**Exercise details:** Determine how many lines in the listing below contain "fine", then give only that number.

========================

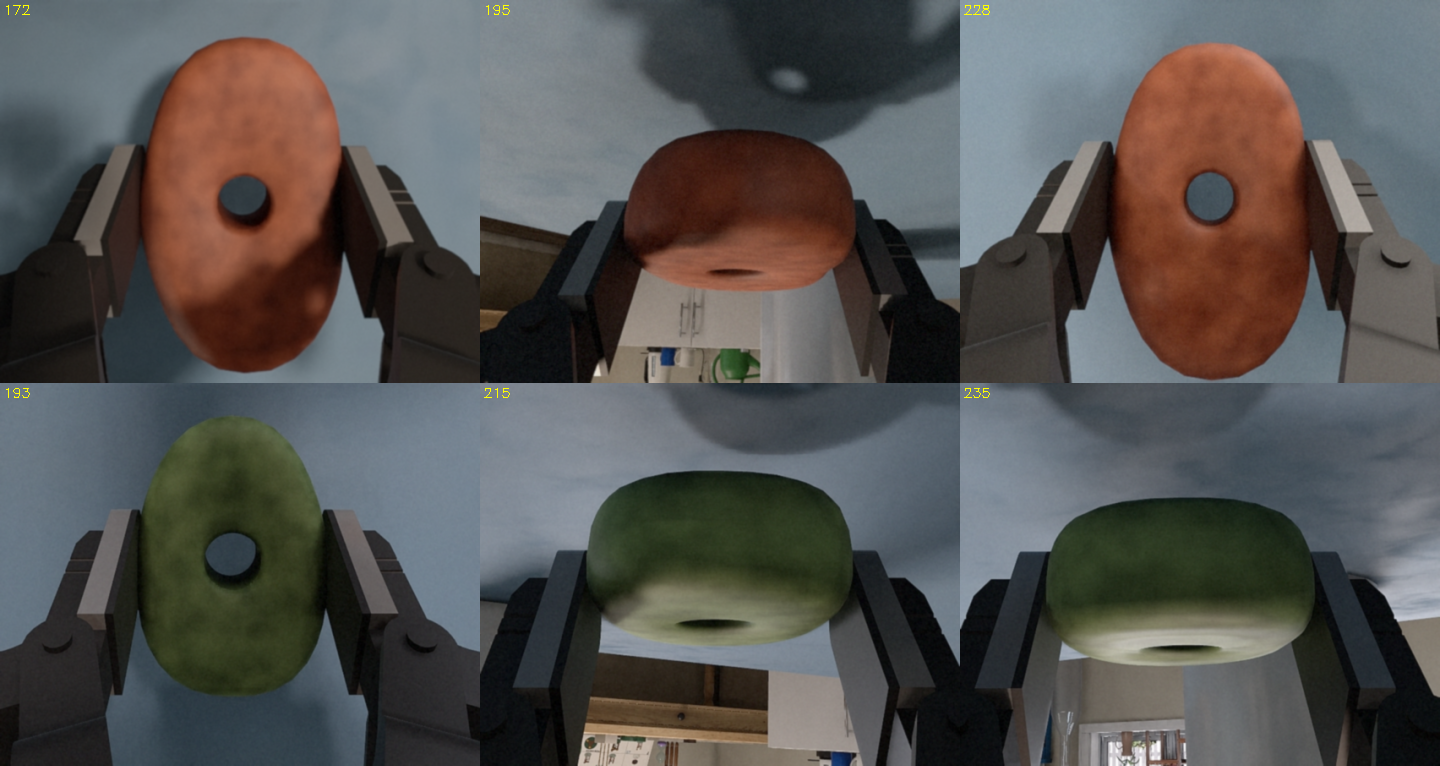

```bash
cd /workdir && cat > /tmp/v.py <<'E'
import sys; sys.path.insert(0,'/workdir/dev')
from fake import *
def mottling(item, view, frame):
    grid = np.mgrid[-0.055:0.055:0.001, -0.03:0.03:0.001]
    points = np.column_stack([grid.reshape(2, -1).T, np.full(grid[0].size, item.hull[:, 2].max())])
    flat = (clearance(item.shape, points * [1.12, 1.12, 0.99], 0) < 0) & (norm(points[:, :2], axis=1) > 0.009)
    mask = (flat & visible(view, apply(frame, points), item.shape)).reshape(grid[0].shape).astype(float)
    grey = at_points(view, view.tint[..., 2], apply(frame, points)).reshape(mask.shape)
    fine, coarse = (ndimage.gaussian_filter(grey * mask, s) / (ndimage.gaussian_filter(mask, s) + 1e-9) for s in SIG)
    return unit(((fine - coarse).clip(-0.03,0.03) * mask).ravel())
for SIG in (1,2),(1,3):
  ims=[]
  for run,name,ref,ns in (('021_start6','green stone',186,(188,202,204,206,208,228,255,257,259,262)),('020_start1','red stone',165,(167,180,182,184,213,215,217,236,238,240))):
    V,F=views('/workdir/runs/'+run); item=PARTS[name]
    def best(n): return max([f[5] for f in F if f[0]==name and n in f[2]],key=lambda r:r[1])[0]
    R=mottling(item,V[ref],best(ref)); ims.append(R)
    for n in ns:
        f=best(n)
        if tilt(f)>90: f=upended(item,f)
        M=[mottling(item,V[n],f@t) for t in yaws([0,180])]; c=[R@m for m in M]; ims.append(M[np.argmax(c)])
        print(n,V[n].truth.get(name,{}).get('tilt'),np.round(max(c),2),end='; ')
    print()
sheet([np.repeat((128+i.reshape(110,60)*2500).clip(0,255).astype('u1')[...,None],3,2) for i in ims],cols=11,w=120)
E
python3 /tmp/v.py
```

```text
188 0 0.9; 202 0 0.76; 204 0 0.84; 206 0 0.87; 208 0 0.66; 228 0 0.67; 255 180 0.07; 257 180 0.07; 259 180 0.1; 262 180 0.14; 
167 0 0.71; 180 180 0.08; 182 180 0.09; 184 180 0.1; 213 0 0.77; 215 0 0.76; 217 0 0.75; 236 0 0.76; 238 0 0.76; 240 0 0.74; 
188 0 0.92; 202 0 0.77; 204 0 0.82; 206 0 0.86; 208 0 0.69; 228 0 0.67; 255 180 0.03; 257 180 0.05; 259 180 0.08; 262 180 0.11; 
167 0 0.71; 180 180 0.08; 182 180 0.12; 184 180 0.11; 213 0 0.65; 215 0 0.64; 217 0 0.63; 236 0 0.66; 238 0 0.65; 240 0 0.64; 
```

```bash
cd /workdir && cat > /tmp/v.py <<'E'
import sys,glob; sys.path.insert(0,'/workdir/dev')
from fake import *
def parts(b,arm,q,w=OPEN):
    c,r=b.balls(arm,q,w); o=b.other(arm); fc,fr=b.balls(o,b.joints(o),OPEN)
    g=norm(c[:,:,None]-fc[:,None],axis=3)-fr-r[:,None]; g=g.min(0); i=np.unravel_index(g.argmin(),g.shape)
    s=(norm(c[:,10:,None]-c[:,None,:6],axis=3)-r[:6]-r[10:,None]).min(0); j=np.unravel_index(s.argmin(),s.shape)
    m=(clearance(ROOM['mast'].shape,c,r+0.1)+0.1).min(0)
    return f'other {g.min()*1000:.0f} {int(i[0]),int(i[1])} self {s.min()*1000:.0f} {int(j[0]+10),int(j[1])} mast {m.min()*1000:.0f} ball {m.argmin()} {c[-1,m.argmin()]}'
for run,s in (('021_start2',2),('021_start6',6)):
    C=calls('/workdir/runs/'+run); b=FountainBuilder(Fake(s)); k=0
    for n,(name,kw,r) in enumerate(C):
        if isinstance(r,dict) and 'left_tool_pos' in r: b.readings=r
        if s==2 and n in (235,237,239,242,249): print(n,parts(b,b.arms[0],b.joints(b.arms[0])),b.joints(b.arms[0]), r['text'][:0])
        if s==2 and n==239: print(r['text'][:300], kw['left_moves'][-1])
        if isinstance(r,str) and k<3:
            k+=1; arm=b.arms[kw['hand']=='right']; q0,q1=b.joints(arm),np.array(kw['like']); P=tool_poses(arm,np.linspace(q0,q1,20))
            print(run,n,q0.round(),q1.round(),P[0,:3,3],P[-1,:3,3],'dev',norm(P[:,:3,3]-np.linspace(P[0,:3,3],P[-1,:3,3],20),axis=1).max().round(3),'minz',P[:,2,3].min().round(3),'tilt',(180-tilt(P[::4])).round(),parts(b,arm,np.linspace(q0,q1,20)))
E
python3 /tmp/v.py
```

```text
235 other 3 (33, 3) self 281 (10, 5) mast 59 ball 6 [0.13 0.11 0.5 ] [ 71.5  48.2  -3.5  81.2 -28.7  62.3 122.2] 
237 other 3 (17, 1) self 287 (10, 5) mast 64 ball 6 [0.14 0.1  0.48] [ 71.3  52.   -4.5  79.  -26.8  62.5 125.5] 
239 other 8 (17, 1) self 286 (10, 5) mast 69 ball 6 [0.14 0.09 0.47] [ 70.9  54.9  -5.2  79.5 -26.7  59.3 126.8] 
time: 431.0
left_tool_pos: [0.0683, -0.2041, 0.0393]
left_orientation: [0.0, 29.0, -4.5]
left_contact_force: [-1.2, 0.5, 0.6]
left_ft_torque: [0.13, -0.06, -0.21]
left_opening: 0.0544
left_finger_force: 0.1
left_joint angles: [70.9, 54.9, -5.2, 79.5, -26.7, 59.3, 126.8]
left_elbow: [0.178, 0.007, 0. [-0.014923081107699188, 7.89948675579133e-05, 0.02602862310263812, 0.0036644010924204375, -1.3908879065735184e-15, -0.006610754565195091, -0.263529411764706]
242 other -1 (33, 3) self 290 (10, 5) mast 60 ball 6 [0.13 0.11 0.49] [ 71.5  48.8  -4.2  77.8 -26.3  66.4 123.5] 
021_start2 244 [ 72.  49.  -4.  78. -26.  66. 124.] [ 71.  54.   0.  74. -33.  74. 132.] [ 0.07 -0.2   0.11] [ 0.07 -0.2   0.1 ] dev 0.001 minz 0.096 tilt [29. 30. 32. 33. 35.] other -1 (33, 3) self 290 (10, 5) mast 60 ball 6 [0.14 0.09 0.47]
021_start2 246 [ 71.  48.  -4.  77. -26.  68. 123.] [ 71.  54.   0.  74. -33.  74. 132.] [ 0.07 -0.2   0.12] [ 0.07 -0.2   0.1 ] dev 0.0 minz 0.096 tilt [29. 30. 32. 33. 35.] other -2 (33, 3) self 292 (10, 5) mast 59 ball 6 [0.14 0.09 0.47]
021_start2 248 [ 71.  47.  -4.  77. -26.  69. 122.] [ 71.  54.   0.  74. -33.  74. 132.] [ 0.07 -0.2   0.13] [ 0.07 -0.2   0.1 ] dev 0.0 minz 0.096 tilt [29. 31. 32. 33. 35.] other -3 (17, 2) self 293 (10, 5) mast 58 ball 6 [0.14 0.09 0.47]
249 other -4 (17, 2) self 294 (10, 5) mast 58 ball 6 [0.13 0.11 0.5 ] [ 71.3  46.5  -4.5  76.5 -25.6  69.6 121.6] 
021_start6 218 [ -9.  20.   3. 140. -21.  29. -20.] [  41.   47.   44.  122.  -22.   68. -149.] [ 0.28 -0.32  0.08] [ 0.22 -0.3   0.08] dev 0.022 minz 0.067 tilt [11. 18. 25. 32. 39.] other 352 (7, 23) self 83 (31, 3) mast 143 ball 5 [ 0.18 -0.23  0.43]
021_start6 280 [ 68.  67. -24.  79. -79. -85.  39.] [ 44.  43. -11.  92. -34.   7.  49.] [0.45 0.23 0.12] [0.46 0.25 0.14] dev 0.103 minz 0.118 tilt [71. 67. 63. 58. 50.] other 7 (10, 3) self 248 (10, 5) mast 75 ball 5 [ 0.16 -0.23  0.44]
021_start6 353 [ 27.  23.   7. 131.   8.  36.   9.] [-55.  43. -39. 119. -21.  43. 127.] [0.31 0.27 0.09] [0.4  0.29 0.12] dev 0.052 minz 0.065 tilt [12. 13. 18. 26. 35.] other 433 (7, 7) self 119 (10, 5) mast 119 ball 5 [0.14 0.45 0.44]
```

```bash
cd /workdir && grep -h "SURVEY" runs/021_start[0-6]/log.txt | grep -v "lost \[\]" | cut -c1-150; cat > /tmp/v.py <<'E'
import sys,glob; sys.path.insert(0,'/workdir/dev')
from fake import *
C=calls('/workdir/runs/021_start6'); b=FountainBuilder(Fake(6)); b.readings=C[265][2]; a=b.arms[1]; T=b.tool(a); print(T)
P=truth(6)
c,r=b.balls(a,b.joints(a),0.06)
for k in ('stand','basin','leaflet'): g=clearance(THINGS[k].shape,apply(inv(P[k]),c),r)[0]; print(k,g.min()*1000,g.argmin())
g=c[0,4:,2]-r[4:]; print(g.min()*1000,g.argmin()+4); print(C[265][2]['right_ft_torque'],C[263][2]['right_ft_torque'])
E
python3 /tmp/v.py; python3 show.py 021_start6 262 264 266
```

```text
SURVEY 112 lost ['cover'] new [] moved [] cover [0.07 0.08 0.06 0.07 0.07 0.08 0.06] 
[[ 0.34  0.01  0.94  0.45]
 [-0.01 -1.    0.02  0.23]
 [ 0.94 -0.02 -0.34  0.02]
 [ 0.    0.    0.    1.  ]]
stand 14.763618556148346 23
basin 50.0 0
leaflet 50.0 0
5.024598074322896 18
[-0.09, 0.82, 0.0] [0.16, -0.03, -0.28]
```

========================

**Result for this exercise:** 2